In Melendez-Diaz v. Massachusetts, the United States Supreme Court ruled that a chemical test report submitted by a state laboratory analyst is testimonial in nature. As a result, in all criminal prosecutions, the Commonwealth must call the analyst who tested the substance to testify in court that the substance in fact is an illegal drug.

The analyst’s presence is necessary to satisfy the requirements of the Confrontation Clause of the Constitution.

Mr. Melendez-Diaz was arrested, prosecuted, and convicted of a separate and unrelated narcotics trafficking case, which occurred around the same time as the incident that he took to the Supreme Court of the United States.

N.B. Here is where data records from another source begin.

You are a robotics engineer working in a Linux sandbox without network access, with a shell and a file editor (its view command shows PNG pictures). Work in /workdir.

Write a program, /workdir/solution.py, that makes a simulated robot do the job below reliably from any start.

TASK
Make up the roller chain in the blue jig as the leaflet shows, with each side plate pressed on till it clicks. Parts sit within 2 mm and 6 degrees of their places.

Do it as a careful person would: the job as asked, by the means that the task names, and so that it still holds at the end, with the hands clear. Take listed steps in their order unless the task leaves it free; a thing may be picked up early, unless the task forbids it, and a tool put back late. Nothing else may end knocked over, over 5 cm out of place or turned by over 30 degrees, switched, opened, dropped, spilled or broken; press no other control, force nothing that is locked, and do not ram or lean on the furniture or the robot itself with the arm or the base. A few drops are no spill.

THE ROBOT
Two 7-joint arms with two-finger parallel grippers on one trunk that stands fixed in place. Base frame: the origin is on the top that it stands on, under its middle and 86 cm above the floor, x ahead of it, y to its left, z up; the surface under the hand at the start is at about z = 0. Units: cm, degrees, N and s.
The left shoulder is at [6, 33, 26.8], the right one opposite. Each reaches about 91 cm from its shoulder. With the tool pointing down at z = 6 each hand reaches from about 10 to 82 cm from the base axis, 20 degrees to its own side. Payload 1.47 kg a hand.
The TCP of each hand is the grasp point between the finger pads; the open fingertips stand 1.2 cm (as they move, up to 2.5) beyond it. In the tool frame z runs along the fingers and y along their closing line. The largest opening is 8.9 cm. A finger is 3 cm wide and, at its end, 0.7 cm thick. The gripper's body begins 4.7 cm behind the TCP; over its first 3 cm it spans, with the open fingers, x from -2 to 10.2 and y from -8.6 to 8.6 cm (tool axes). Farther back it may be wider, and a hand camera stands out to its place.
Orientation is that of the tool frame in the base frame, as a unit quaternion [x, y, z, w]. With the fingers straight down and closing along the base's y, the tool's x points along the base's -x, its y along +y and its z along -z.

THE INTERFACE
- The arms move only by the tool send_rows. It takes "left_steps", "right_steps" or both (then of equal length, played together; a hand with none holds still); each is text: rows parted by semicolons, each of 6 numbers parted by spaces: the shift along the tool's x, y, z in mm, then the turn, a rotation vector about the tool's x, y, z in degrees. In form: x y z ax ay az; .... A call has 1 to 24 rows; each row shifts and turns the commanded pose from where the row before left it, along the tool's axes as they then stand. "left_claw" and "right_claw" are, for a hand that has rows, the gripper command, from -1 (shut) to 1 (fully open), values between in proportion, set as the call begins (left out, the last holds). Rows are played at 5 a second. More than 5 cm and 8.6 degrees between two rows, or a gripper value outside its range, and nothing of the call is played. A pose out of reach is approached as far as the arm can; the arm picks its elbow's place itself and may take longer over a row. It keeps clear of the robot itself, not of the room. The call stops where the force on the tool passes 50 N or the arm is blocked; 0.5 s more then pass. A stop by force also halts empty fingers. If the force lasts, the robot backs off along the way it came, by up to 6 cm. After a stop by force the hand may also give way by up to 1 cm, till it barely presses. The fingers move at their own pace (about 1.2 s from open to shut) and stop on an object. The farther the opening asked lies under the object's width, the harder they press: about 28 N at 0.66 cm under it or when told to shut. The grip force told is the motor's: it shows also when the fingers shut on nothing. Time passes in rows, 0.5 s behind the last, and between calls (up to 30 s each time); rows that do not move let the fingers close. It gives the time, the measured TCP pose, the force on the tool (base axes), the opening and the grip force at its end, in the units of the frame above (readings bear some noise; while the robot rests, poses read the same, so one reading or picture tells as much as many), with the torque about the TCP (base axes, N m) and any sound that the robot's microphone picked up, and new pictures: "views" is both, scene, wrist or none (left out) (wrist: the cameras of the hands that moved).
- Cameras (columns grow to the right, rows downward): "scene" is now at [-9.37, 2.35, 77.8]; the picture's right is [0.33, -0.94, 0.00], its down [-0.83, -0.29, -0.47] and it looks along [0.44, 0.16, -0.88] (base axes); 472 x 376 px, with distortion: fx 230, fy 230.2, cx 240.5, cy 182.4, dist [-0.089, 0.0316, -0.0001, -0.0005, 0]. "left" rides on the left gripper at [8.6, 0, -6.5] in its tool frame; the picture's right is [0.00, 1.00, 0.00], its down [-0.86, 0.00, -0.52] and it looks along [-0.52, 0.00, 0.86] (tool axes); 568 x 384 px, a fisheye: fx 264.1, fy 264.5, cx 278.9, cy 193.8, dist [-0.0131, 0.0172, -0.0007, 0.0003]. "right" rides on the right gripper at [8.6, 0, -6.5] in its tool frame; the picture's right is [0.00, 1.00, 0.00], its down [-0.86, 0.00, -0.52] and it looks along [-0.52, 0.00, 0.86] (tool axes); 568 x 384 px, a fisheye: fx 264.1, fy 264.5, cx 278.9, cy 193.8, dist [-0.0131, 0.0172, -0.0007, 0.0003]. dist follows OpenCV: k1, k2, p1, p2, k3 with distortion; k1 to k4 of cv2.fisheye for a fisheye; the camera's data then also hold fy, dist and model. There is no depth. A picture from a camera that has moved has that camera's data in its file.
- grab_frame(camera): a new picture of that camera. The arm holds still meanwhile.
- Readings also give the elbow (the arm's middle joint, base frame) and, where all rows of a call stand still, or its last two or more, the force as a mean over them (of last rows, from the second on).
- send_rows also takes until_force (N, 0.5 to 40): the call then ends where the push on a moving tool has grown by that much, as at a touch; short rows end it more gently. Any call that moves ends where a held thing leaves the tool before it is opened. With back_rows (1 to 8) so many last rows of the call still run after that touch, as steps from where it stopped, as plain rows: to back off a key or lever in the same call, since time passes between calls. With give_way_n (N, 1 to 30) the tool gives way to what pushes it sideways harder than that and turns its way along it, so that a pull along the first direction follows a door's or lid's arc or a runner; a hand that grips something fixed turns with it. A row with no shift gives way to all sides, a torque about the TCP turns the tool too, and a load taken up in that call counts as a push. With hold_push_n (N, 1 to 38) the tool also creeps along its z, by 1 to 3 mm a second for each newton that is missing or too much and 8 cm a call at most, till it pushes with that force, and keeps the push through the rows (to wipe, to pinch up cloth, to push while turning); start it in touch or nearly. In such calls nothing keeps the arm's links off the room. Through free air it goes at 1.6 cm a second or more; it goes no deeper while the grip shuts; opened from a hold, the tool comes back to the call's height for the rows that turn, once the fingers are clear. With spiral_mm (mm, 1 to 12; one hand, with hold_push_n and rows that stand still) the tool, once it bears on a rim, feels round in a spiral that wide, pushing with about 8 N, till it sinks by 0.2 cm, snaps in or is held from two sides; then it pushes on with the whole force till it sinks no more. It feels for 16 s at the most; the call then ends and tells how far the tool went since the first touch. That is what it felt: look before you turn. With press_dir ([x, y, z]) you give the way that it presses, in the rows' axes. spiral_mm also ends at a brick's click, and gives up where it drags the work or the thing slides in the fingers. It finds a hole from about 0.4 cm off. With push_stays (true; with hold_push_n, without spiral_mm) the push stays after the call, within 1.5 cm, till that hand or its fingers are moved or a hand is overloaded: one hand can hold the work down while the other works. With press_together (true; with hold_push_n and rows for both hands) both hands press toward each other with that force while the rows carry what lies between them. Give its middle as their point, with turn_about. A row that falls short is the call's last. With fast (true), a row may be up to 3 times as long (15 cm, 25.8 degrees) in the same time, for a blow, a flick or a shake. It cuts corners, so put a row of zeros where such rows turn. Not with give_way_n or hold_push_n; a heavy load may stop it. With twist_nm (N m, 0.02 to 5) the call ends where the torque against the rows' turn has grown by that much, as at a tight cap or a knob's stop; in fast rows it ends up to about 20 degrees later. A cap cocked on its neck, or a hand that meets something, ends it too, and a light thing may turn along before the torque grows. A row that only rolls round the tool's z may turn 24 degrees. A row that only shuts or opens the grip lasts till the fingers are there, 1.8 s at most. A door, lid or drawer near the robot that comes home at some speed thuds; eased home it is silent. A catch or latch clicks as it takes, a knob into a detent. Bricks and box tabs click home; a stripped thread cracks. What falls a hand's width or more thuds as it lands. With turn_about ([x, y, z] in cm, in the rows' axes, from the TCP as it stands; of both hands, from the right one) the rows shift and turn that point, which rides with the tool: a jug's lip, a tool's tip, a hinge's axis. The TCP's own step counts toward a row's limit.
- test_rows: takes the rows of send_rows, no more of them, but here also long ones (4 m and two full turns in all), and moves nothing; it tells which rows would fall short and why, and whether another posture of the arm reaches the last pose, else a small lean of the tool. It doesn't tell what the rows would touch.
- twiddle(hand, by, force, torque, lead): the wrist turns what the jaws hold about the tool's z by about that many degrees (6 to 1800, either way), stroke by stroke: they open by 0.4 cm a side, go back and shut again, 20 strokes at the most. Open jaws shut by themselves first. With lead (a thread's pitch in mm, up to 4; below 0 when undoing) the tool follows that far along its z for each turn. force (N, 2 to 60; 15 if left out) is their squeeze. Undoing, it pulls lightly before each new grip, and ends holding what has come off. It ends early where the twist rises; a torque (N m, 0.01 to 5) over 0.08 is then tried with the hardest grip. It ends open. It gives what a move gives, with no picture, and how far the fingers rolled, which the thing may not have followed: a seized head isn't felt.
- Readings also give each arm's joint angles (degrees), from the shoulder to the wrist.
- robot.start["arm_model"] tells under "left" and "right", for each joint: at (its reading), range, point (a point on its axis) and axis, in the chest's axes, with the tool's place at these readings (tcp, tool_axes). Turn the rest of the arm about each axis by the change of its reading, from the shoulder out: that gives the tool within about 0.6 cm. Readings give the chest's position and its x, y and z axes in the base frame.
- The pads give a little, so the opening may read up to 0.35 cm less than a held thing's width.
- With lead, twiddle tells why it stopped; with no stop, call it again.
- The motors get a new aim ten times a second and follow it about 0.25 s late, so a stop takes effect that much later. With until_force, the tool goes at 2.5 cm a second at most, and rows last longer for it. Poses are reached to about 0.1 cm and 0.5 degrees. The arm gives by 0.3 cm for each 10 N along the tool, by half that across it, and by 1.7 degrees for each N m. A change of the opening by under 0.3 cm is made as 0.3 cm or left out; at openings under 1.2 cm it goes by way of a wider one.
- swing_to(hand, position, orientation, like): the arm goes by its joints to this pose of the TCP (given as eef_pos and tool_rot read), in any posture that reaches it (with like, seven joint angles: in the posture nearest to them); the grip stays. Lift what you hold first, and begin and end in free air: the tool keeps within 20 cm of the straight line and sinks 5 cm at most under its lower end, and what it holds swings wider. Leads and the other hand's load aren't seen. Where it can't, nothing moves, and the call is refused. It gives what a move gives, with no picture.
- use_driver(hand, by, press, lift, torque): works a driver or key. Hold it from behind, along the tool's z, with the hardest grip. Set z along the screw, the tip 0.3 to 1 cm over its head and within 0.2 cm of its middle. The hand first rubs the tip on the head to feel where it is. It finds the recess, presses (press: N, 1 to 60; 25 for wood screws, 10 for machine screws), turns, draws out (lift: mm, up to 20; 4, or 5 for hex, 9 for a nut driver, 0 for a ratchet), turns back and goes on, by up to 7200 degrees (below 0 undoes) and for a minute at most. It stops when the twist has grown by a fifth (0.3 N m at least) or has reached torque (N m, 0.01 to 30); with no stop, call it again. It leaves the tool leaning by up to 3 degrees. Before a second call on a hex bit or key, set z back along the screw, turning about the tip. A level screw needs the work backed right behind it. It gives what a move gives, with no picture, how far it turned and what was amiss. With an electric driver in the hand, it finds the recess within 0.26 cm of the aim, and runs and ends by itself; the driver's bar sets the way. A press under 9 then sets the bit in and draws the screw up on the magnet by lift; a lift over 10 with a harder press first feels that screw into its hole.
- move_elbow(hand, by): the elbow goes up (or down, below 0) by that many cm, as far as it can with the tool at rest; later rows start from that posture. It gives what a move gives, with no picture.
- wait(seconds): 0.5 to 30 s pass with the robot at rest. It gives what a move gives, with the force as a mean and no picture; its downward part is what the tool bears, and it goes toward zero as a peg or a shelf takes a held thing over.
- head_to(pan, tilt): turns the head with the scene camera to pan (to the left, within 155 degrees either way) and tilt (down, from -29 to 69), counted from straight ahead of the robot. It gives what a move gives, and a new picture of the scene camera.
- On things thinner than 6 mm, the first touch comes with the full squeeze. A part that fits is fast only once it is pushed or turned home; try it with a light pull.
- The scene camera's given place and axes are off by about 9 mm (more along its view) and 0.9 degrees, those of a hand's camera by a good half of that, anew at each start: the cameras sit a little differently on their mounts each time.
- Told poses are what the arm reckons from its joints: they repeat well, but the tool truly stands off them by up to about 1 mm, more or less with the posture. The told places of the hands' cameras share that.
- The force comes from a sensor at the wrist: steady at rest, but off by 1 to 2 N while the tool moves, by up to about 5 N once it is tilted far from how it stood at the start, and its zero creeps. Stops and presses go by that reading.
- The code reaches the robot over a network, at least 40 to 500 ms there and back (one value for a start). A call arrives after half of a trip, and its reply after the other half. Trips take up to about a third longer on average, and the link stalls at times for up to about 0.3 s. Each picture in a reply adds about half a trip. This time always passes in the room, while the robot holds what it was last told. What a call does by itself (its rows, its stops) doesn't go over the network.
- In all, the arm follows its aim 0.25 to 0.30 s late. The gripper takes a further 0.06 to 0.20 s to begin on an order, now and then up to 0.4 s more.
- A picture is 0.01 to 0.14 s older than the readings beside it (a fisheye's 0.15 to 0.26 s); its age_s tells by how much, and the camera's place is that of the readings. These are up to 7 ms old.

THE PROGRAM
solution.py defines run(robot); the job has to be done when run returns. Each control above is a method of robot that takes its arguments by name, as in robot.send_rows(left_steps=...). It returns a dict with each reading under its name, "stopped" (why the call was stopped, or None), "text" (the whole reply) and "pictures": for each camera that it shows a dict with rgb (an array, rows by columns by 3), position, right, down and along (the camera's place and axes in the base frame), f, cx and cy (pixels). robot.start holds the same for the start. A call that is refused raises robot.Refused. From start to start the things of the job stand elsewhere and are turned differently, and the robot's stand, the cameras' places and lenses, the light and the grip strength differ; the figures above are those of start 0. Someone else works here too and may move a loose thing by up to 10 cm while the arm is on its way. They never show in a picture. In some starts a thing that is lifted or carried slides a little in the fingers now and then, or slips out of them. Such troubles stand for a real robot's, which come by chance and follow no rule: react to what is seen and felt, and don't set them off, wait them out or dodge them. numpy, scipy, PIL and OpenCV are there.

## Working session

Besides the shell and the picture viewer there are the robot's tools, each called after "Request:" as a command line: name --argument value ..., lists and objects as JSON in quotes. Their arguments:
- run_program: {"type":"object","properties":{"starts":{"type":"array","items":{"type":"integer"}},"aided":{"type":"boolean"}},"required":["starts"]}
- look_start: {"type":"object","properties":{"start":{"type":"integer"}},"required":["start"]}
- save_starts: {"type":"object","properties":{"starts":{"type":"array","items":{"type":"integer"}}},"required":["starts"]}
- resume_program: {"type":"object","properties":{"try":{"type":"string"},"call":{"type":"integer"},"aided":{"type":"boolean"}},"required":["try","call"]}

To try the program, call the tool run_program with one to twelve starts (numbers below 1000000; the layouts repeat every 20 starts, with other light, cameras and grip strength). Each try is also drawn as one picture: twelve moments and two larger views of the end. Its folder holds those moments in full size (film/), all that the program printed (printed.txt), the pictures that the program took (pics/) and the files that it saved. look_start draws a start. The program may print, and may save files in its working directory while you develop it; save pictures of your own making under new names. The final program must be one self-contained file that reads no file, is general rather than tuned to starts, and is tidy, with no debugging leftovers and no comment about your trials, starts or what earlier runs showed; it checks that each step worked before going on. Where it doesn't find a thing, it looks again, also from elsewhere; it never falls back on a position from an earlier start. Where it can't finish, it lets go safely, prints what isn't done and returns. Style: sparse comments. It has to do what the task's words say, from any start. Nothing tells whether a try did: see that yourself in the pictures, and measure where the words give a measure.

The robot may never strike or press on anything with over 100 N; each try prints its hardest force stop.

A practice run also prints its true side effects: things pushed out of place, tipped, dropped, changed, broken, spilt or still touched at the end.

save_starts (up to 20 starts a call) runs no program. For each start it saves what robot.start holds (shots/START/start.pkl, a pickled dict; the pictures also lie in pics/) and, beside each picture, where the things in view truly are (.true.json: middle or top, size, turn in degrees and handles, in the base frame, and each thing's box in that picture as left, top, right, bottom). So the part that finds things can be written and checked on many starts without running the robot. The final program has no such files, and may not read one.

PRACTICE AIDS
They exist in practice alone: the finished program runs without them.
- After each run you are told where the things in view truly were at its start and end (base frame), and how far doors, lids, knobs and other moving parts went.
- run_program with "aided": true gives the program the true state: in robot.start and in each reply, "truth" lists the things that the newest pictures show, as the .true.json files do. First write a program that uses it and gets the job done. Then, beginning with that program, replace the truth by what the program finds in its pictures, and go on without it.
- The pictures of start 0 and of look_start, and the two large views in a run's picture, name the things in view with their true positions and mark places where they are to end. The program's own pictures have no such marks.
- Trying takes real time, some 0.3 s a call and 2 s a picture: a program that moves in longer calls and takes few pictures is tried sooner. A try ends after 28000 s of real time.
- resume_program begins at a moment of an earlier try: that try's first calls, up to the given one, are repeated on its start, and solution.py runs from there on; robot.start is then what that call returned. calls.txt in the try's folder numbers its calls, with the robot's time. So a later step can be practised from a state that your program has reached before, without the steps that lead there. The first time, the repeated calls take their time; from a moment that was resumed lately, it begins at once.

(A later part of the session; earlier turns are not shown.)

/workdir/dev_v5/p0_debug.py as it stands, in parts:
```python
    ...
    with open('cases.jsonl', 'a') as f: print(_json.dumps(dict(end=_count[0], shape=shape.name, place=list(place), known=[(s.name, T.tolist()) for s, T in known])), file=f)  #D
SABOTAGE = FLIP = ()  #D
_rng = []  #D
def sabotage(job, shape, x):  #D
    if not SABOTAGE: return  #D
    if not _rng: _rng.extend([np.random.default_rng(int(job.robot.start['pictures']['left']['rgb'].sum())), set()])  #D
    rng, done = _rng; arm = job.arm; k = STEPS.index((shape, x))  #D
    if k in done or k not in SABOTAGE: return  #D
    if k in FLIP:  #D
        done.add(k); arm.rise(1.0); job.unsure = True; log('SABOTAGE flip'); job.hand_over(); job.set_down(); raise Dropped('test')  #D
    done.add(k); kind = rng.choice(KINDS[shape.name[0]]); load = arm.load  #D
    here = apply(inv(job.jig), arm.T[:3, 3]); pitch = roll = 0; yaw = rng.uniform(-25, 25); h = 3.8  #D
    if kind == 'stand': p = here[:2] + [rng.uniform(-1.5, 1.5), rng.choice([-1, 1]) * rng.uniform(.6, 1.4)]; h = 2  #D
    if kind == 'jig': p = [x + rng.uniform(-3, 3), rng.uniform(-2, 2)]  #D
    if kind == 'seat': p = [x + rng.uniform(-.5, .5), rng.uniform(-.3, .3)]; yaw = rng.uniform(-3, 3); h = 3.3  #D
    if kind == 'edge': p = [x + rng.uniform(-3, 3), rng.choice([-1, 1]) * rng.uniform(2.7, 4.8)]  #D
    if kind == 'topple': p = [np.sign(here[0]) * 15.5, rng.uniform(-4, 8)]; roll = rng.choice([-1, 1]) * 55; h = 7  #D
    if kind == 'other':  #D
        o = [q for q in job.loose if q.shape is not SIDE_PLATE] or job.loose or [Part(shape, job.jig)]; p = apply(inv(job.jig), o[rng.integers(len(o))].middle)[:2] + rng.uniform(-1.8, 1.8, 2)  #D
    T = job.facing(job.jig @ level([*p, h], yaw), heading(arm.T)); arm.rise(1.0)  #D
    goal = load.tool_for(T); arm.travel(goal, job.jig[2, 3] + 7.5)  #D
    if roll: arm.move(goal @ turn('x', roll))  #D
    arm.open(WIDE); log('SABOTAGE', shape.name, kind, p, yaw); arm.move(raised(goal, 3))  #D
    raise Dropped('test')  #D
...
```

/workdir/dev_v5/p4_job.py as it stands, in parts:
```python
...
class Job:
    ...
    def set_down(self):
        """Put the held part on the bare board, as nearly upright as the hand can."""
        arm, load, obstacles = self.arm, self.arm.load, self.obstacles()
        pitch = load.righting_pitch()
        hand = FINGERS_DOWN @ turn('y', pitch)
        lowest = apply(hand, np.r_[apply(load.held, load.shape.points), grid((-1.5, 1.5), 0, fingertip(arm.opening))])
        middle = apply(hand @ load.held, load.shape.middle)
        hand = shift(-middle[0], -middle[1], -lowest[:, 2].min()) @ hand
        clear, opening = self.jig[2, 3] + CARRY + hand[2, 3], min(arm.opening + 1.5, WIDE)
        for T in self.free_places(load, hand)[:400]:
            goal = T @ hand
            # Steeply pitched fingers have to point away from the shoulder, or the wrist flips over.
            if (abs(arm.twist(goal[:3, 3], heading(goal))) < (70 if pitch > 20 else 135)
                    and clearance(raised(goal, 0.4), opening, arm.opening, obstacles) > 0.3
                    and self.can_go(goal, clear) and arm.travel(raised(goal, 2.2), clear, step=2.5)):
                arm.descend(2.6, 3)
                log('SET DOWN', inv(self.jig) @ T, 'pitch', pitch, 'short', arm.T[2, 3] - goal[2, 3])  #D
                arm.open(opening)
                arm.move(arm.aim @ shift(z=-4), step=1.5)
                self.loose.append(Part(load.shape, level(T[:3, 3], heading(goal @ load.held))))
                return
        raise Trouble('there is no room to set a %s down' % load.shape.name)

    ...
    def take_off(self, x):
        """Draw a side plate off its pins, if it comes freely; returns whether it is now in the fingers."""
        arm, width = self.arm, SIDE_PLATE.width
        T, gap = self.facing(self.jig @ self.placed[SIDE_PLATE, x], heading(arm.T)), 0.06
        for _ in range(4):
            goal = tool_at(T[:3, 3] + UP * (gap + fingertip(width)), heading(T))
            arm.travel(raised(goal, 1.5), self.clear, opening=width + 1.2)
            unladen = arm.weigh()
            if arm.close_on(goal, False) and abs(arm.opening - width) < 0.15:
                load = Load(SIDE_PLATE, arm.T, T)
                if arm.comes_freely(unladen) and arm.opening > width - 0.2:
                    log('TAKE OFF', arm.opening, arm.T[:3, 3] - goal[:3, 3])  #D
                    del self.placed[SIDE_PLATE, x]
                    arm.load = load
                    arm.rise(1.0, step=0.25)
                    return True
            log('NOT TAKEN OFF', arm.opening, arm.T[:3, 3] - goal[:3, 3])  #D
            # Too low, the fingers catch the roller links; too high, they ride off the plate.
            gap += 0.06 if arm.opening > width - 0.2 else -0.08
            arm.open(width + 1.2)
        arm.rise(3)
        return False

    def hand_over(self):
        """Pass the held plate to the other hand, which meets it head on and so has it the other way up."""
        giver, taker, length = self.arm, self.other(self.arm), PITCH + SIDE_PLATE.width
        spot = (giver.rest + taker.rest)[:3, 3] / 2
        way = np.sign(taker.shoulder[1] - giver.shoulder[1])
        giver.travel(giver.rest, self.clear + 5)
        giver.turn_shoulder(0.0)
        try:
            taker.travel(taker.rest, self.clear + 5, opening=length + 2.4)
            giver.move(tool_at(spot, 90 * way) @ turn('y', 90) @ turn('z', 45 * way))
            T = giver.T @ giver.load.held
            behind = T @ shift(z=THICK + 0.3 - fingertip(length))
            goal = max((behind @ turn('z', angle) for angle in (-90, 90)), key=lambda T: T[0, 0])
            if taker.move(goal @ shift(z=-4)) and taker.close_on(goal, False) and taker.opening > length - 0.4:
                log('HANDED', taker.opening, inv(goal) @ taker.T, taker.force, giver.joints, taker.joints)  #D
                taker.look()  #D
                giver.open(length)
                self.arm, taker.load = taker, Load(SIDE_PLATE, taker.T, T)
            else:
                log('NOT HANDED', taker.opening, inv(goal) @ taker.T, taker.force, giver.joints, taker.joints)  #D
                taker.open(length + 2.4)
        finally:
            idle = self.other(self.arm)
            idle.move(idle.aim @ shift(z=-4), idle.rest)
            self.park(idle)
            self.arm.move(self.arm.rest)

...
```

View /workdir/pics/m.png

Following his victory before the Supreme Court, Melendez-Diaz appealed this unrelated conviction to the Massachusetts Supreme Judicial Court (S.J.C.). There, his attorney argued that the legal precedent set by his victory at the Supreme Court should apply to his second, unrelated offense.

His problem, however, was that the second case was “final” by the time the U.S. Supreme Court decided his first case on the grounds that the admission of the drug certificate violated the confrontation clause. All appeals had been exhausted on that second case. Nonetheless, he asked the S.J.C. to apply the U.S. Supreme Court decision retroactively to his second drug conviction.

The S.J.C. determined that because the U.S. Supreme Court ruling on this first case was a “new” rule, Melendez-Diaz could not benefit from the 2009 decision retroactively.

Retroactivity

The issue of whether a U.S. Supreme Court ruling applies retroactively to other cases hinges on whether it establishes a new rule or extends an old rule.

If it merely extends or clarifies an existing, older rule, then the extension can be applied retroactively because the framework for the rule was already in existence.

If it is considered to be a “new” rule, on the other hand, it may not be applied retroactively. The rationale is that the rule was not in existence during the course of a prosecution, so a criminal defendant should not receive the benefit of a non-existent rule.

So, is it “New?”

The problem for any court is determining whether a rule from another case is “new.” Melendez-Diaz highlights the dilemma a court faces when addressing this question.

The U.S. Supreme Court’s majority opinion in Melendez-Diaz states that its decision in the case is, “‘little more than the application’ of the new rule [first] announced in Crawford.” If the S.J.C. had strictly followed this language and determined that the Supreme Court did not in fact create a “new” rule, the defendant in Melendez-Diaz would have benefited  retroactively and his second conviction for drug trafficking would be overturned as well.

The S.J.C., however, was tasked with analyzing the issue as it applied to the Commonwealth of Massachusetts, and noted that “[t]he language used by the [U.S. Supreme] Court . . . is not conclusive in determining whether a rule is new.”

Indeed, the S.J.C. reached a different conclusion. The S.J.C. reasoned that certificates of drug analysis were long permitted as evidence under the public records exception to the hearsay rule and therefore the first Melendez-Diaz ruling dramatically changed the framework of Massachusetts criminal law and the law governing the admissibility of evidence. Viewing the issue in that light, the S.J.C. determined that the Supreme Court ruling was indeed a “new” rule.

Because the S.J.C. found that it is a new rule, Melendez-Diaz will not receive the benefit of retroactive application to his other Massachusetts conviction. His appeal failed.